A proposito di Asia, come si evolveranno i rapporti tra Washington e Pechino?

La chiave di lettura è ricordarsi quanto il presidente eletto sia concentrato sulla competizione economica e sulle iniziative economiche a livello internazionale. Il commercio soprattutto, ma anche altre questioni: è in generale molto focalizzato sull’economia. Per quanto riguarda la politica estera di sicurezza, ritengo che sarà molto più cauto, meno interventista e molto più attento all’uso dell’hard power. Detto questo, credo che quello dei rapporti con la Cina sarà un tema di peso. Sono poche le cose su cui repubblicani e democratici sono d’accordo a Washington in questi giorni, e una linea più dura nei confronti della Cina è probabilmente una di queste.   

Per quanto riguarda la Russia?

Ci sono già diversi punti di vista al riguardo, anche tra diversi Paesi europei. Alcuni troverebbero attraente un approccio di engagement nei confronti di Mosca, mentre altri si opporrebbero, per fattori geografici ma non solo. Ma posso ben immaginare che se l’amministrazione Trump, con tutta la sua imprevedibilità, riuscisse a produrre un cessate il fuoco tra Ucraina e Russia, esso sarebbe ben accetto.

Spostiamoci sul Medio Oriente

Non credo che l’amministrazione Trump metterà sotto pressione il governo Netanyahu, che anzi avrà più mano libera rispetto ad ora.
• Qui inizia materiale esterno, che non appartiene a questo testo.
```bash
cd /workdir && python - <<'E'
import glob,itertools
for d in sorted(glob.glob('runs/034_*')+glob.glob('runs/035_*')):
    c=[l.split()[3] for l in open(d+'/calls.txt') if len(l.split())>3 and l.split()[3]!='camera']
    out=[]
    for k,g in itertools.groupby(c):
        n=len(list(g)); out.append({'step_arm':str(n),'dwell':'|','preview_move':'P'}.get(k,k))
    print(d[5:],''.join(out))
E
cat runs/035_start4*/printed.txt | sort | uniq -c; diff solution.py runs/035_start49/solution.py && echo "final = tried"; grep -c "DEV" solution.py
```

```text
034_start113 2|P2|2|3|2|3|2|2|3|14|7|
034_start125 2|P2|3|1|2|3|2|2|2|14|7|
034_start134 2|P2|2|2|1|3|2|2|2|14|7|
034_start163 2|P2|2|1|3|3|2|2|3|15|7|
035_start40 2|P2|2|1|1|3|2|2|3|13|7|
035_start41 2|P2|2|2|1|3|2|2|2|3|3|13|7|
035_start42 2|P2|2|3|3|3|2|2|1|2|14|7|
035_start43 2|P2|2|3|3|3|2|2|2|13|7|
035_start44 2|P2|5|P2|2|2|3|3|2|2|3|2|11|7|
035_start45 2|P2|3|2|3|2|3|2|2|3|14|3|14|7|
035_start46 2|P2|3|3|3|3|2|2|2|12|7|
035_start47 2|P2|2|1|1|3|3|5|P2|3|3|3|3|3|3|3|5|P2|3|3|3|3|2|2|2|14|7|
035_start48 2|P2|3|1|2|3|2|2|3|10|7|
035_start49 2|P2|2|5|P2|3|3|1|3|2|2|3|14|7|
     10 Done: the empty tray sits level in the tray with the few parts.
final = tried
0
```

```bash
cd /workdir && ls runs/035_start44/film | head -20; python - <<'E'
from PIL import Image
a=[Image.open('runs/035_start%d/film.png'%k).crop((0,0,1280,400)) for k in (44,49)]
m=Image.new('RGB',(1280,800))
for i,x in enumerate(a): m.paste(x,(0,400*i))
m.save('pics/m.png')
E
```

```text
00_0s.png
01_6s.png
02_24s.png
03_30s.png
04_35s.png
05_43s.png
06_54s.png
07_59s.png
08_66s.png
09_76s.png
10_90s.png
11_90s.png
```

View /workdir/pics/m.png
Sull’Iran, non credo che si cercherà un accordo chiaro se non a condizioni straordinarie. E su questo potrebbe davvero esserci un divario in termini di ciò che l’Europa vorrebbe vedere e ciò che Trump accetterebbe.

E con il Sud Globale?

Penso che il rapporto tra Trump e, ad esempio, il Brasile, il Messico o il Sudafrica sia molto problematico. Mentre immagino che il rapporto con Modi sarà ancora più stretto: oltre all’economia, Trump è incline a vedere gli affari internazionali attraverso le immagini, attraverso le personalità, e le singole leadership. E questo farà la differenza.